Diversified investments in promising sectors help control losses

In an erratic market, diversified investments in promising sectors has helped money today-Value Research Lifestage Model Fund Portfolios to control losses.
Last year turned out to be quite tumultuous for the Indian markets. With the benchmark indices falling around 25 per cent, India is among the worst performing equity markets. Apart from major global headwinds-Europes debt crisis and US growth crisis- a number of domestic macroeconomic factors also contributed to this.

Industrial growth was low. The April-October 2011 IIP growth was only 3.5 per cent year-on-year. However, the November 2011 IIP growth was at 5.9 per cent, a rebounce over 4.7 per cent recorded a month back. But the GDP estimates still remains at sub-7 per cent level. The value of rupee has declined. This has taken a toll on the economy as well.

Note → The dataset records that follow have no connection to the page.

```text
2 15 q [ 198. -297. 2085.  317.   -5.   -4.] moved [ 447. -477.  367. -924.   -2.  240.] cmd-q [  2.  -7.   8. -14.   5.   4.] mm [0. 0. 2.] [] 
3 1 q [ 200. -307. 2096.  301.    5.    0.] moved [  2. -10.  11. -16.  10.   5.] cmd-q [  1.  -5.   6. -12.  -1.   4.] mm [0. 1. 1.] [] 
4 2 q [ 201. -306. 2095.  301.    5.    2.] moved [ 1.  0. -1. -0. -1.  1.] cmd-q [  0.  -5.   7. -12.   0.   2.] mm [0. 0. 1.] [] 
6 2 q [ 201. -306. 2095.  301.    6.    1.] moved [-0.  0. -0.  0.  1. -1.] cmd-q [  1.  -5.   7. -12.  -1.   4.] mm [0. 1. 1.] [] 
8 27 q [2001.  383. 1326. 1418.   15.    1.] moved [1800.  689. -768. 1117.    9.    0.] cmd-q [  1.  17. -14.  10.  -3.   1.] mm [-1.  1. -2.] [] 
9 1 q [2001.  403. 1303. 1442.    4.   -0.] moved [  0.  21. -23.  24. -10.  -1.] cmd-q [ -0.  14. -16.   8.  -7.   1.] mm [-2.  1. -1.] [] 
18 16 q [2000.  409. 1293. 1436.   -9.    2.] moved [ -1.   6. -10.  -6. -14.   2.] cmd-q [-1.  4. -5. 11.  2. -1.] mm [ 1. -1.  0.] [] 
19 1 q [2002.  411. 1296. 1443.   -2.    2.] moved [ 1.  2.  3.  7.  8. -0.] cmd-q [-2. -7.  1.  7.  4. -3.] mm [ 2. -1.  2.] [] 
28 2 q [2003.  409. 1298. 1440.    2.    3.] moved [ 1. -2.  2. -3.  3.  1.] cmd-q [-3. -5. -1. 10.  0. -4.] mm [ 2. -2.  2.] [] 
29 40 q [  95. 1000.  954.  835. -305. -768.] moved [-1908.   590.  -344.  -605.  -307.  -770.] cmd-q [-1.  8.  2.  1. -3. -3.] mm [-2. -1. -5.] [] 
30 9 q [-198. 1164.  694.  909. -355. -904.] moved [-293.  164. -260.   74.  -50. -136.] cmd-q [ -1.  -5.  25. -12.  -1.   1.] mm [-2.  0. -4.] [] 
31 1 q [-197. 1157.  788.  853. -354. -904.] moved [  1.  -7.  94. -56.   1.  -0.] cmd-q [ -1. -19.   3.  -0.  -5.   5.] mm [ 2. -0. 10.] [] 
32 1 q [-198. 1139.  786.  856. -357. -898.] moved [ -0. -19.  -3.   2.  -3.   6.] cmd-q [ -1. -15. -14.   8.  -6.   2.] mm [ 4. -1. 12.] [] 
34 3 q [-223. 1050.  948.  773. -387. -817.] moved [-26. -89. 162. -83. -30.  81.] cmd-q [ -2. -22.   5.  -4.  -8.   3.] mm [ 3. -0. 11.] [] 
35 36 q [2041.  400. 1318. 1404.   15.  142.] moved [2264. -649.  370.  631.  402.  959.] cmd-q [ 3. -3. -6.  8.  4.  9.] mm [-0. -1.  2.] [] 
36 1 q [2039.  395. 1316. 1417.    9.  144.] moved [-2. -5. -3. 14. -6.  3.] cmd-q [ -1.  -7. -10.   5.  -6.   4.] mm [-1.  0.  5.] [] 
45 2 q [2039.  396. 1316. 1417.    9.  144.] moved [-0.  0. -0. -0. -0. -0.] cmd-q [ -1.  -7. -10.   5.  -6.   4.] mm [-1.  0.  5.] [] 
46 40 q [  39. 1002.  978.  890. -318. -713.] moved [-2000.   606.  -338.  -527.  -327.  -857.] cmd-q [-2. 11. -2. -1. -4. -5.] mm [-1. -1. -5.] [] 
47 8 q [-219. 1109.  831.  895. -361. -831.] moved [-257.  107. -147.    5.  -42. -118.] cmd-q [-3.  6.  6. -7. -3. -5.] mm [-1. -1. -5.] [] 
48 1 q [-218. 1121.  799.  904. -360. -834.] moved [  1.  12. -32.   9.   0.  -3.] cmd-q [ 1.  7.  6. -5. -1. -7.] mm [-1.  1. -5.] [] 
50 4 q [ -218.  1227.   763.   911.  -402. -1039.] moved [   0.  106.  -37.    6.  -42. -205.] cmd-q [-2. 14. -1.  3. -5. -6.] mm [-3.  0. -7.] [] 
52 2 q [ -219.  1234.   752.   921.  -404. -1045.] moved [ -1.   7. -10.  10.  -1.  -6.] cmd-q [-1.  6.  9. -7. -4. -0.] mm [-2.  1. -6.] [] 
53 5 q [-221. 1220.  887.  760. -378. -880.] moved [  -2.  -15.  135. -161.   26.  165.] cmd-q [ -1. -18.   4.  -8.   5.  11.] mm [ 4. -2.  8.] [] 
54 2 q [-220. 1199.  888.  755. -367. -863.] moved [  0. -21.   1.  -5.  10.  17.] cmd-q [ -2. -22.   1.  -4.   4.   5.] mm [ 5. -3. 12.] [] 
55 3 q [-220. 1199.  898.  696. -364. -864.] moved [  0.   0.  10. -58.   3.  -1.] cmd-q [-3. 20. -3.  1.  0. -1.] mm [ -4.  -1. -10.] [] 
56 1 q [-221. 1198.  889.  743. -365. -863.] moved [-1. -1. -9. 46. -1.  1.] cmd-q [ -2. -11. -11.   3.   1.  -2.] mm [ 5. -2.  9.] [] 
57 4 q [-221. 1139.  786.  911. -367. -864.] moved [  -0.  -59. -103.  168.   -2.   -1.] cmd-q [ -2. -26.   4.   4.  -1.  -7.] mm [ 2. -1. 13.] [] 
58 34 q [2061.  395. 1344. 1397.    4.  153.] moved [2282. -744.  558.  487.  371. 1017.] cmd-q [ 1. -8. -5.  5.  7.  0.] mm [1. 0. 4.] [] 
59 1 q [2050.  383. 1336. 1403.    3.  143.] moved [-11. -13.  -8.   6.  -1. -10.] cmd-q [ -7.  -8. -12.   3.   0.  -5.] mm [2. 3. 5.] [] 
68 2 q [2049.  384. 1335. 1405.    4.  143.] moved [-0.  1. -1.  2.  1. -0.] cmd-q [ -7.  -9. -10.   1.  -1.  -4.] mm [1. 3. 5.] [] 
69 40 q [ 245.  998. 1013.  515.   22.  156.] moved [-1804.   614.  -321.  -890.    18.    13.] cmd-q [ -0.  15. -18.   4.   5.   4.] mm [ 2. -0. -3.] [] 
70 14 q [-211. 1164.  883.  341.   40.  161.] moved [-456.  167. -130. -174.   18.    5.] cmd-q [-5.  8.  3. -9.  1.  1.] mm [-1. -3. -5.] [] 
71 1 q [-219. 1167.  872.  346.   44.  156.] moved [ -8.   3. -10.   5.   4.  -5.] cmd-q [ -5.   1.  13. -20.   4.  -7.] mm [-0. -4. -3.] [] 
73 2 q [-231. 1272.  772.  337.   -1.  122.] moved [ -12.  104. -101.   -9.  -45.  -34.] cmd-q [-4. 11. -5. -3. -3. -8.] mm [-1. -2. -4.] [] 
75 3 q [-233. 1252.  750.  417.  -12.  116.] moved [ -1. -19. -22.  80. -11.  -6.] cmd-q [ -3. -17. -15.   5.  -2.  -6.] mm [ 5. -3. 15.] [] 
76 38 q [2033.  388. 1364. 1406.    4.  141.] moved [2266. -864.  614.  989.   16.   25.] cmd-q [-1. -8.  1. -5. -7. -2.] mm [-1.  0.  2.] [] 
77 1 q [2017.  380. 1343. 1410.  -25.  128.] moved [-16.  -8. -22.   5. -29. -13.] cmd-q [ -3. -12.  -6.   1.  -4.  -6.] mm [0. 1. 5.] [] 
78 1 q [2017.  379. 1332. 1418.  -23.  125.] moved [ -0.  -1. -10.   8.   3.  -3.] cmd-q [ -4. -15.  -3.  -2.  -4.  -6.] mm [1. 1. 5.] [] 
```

Inflation which remained above 9 per cent till November 2011,improved and was at 7.47 per cent in December. Analysts believe this to stay in the range of 5-6 per cent in the coming financial year. This gives space to the RBI to effect rate cuts. The domestic policy reforms landscape, with decisions on key issues such as FDI in retail, Direct Tax Code, Lokpal and land acquisition pending, is also not very pleasant.

Our portfolios reacted to all these turbulence as well. However, the effect, as compared to the equity markets, was subdued.